Robin Hood Review


It’s OK. I much prefer the early-80s Robin of Sherwood, though.

This one is an odd mix of Family Entertainment (Robin is non-violent, and refuses to kill), Comedy (the Sheriff is a wonderful scene-chewer), Anti-War-On-Terror Commentary (Examples: “It’s not our Holy War, it’s Pope Gregory’s” and “The Sheriff can declare outlaws to be Enemies of War, and execute them without trial.”) and Firefly-esque snappy-dialog ensemble piece (Robin’s manservant, Much, is pretty much Wash — same physical type, same line delivery style, and wearing the 12-century equivalent of a loud Hawaiian shirt.).

All of this, in 45-minute episodes. In my opinion, its trying to be too much.

I’ll probably grab the other ones to watch, just for the hell of it….but “Meh.”

6 Replies to “Robin Hood Review”

  1. I consider it hokey fun, having watched the first two episodes. It’s certainly not trying to be anything more than family-based action adventure, and that’s a good thing, and I see where you could interpret the Anti-WOT (although I think if we try to overthink too many shows we can see that in many of them). Wash is certainly much funnier and subtle than Much (who tends to be annoying and overact a lot).

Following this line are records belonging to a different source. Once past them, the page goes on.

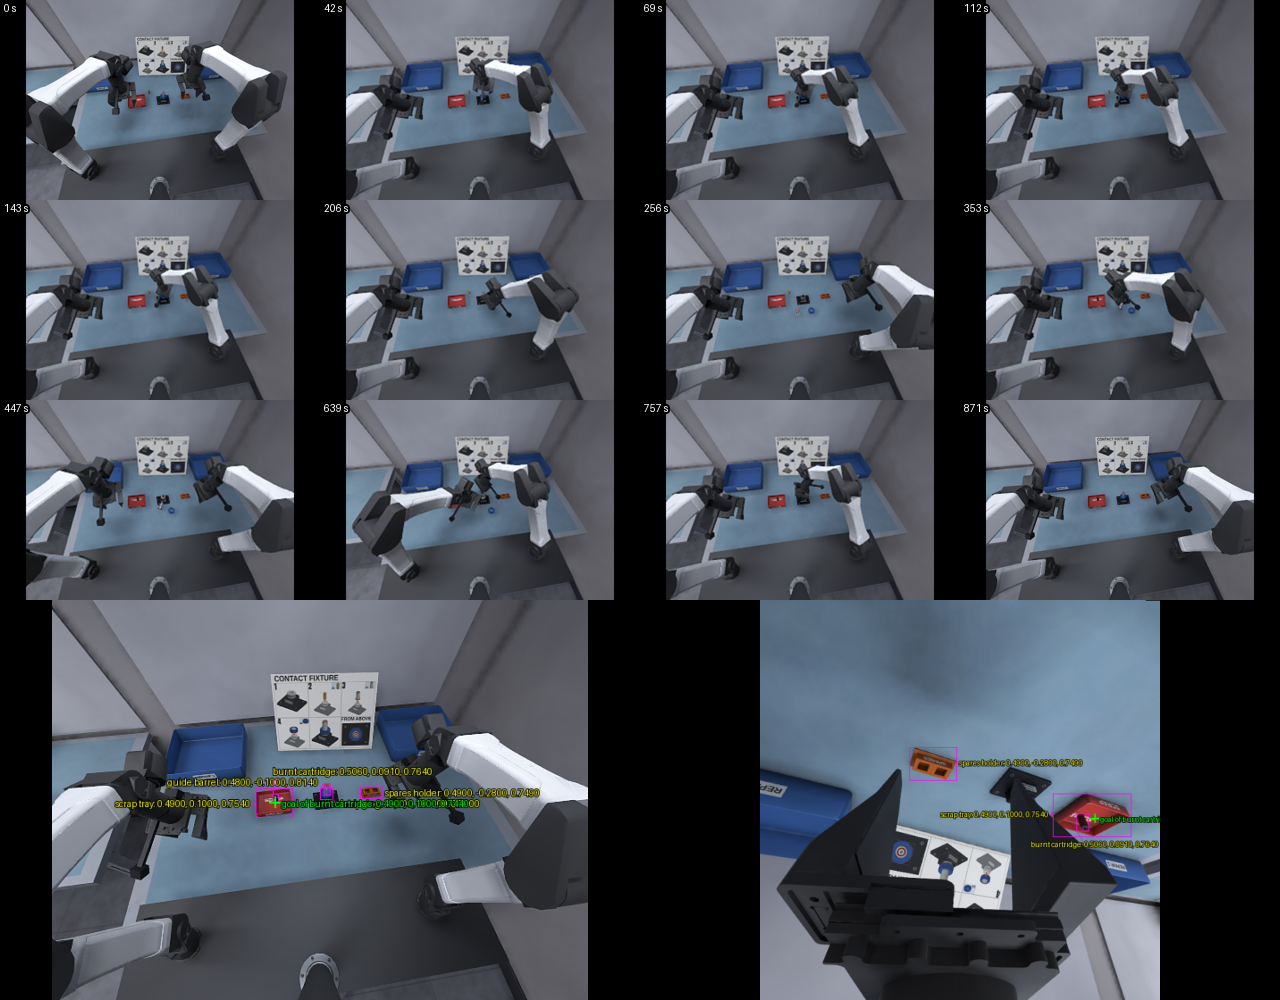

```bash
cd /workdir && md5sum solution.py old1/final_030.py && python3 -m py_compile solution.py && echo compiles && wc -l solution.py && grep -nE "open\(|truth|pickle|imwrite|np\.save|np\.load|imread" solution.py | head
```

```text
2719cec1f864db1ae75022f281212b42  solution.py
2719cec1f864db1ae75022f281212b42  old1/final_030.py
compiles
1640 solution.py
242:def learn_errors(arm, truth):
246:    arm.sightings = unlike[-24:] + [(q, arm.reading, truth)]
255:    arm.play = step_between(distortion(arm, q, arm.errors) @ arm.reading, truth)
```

  2. Oh come on… The second episode has the Sherrif painting Robin as a terrorist with the following (with only a very slight para-phrase);

    “In the holy land there are camps where our young men are indoctrinated into ways and means of disrupting life back home. they are then released to return and cause havoc.”

    That one pretty wore its heart on the sleeve.

  3. I’ve seen that sort of stuff written into TV shows, books and other media content long before we had the War On Terror – it’s a staple of much speculative fiction. A terrorist is the flipside of coin that also includes a patriot.

    Just because a message might exist in a show doesn’t mean it’s there to promote a message of pro-something or anti-something else. Look to Battlestar Galactica, which in this season, includes a LOT more material that could be considered Anti-WOT and yet isn’t speficially addressing that. Even in the podcasts, it was explained that although parallels can be drawn to the current war in Iraq, much of what is referenced in BSG is built on older battles and wars, such as WWII and the Civil War. Robin Hood is the same in that it seems topical, but is really drawning on stuff that’s been around again and again and again. Or as Number Six in BSG says “We’ve all been here before and we’ll all be here again.”

  4. I’m very much in two minds about this: a lot of my time is spent howling “why the fuck are they using eastern martial arts, fighting with longswords like they’re Katana, making references to ticking clocks, and little john is maybe two inches taller than the next tallest merrie man, what the FECK is Gisburne wearing…”

    And then the other part of my mind is saying “Let it go, it’s Robin Hood the Legendary Journeys. Maid Xena and her merry men.”